It is particularly surprising how the above-mentioned disadvantages are elegantly and simply eliminated by modifying the already existing tank carbamate condenser according to the present invention.

The various aspects and advantages of the invention will be more clearly illustrated in the detailed description of an example, in which the reference numerals of the accompanying drawings are used, the example being given without any limitation of the invention and in which

Fig. 1 is a sketch of a section with schematic axial planes of a tank condenser of conventional type with a horizontal tube sheet,

Fig. 2 is a sketch of a section with schematic axial partial planes of the area facing the tube sheet of the horizontal boiler exchanger with the indication of the new devices according to a preferred version,

Fig. 3 is a sketch of a section with schematic axial sub-planes of a vertical tank condenser with a carbamate return with a thermosiphon circulation in the area facing the tube sheet.

More specifically, Fig. 1 shows a heat exchanger SC of the type with a horizontal boiler tube sheet with U-tubes coming from a tube sheet PT at the inlet of the condenser SC, which separates the tubes Ti from the inflow area Z1 and the discharge area Z2 for the liquid/vapor mixture, which are separated and made impermeable by the wall P.

The water-rich carbamate solution L1 coming from the downstream distillation section (not shown) and the stripping vapors V flow together through the opening I1 in the chamber Z1, where they mix before entering the tubes Ti through the opening I2 of the tube sheet, from which they flow downwards through the outlet S1 of PT, to then exit the device through the opening S2 after having passed through Z2.

The water for heat exchange is fed to the exchanger through line 10 and discharged in the form of water vapor through line 11.

Fig. 2 shows in detail the part facing the tube sheet PT of the heat exchanger SC, the two regions Z1 and Z2 being separated and made impermeable by the wall P. To the flange F1 of the heat exchanger SC is connected a feed opening B with flanged ends F2, F3, which is sized to receive a return pipe T1 and an ejector E. The feed opening B is provided with an outlet S3 for the condensed solution L2 to be sent to the reactor and with an opening S4 for introducing an ejector nozzle U.

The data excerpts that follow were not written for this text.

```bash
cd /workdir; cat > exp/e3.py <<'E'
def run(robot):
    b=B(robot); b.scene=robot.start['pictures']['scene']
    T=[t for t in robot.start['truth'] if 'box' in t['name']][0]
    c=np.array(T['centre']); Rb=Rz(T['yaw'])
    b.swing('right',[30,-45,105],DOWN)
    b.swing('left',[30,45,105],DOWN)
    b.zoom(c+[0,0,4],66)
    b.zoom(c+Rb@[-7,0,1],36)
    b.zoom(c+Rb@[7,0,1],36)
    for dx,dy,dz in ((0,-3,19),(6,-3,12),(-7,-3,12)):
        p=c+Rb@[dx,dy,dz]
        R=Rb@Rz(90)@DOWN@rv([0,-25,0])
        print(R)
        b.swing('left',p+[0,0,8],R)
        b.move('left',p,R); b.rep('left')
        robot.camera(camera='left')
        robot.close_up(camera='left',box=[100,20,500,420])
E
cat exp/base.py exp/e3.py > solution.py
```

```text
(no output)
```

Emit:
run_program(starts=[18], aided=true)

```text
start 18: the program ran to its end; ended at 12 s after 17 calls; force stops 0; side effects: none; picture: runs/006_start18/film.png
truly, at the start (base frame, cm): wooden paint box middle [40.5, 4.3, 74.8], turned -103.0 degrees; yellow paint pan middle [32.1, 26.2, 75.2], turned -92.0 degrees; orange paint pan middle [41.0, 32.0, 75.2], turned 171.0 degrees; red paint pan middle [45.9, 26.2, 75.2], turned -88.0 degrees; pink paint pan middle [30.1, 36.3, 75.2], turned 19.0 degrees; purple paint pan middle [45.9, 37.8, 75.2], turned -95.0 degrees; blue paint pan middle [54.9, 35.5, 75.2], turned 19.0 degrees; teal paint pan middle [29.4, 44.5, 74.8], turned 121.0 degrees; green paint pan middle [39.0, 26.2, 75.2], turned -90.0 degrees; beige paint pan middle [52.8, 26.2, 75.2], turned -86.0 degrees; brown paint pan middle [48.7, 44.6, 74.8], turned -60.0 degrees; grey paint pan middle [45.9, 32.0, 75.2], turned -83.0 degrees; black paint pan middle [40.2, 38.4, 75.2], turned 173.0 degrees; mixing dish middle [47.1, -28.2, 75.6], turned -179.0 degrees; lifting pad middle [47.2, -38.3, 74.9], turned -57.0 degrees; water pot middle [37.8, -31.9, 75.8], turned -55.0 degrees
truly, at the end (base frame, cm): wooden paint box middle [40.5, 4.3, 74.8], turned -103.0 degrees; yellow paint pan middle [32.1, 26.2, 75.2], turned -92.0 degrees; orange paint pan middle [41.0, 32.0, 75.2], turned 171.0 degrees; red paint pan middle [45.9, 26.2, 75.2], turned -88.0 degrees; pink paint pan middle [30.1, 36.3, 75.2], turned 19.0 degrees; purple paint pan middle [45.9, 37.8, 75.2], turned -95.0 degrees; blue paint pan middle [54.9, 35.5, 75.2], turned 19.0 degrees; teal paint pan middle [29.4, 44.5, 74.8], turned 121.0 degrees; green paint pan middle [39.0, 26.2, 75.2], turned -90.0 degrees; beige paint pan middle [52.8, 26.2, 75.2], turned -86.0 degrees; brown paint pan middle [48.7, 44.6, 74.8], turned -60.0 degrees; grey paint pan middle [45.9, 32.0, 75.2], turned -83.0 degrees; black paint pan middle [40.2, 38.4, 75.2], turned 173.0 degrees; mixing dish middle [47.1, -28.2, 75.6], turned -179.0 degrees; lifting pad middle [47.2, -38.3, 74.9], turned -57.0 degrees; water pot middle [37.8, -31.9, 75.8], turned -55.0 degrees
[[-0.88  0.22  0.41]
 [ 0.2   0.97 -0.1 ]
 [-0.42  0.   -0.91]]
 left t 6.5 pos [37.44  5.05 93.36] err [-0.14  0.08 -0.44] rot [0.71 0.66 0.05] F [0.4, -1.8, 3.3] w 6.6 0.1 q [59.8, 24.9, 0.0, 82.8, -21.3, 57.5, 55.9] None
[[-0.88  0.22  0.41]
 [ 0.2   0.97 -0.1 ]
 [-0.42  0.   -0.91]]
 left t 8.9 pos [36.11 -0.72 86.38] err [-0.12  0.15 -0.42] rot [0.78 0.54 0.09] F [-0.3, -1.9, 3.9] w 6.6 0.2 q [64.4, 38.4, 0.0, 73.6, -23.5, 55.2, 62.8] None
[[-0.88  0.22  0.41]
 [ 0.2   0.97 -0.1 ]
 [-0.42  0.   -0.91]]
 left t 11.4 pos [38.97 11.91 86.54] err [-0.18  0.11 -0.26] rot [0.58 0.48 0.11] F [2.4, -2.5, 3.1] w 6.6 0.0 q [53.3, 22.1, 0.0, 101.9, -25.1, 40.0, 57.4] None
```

A line C is also provided, which passes through the interior of the areas Z1 and Z2 and has an end formed as a torus section TT, which is located at the edge of the area Z1, for an optimal dispersion of the stripping vapors V, which entered through opening 13 of line C.

The water-rich carbamate solution L1 (driving fluid) enters B through the ejector nozzle U, is mixed with the recycled carbamate solution L3 at the opening IE of the ejector E and then enters the area Z1 via S5, where it comes into intimate contact with the stripping vapors V before crossing the tube sheet PT, which promotes precondensation.

The condensed mixture L2+L3 leaving PT enters the opening 14 of the recycle pipe T1, placed at the edge of the zone Z2 to avoid the accumulation of inerts (dead zones), and is partly recycled inside the condenser itself (L3) and partly sent to the upstream synthesis reactor (not shown) (L2).

Fig. 3 shows a tank-type carbamate condenser with a vertical tube bundle, having the thermo-siphon circulation of the carbamate return inside the region facing the tube sheet.

The reference numerals used in Figs. 1 and 2, which are also shown in Fig. 3, all obviously have the same meaning.

Claims (11)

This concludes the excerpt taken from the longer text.